What do you think you’ll read next?
I am currently reading 3 books:

1. I am still listening to A Spool of Blue Thread by Anne Tyler.
2. I have just started a short story collection A Slow Boat to China by Haruki Murakami. I am not sure if this collection was translated into English, at least I could not find the English version.

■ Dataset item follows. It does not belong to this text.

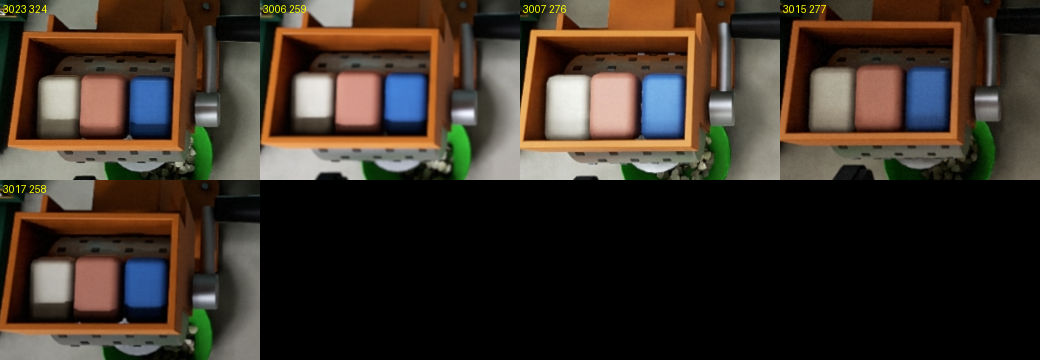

I like the unique narration of Murakami and deliberate simplicity of the stories.
3. I have just started a short story collection A Sportsman's Sketches by Ivan Turgenev.
I have finished 3 books:
1. Last week I finished The Unmade Bed by Françoise Sagan.
2. I have finished novella Asya by Ivan Turgenev.
3. I have just finished a graphic novel The Sleeper and the Spindle by Neil Gaiman

I am planning to start with the following books:
1. Dogheaders by Alexey Mavrin
2. The Haunted Life by Jack Kerouac
3. The Graveyard Book Volume 1 by Neil Gaiman.

Hosted by: The Captive Reader and Silly Little Mischief
Description: Library Loot is a weekly event that encourages bloggers to share the books they’ve checked out from the library.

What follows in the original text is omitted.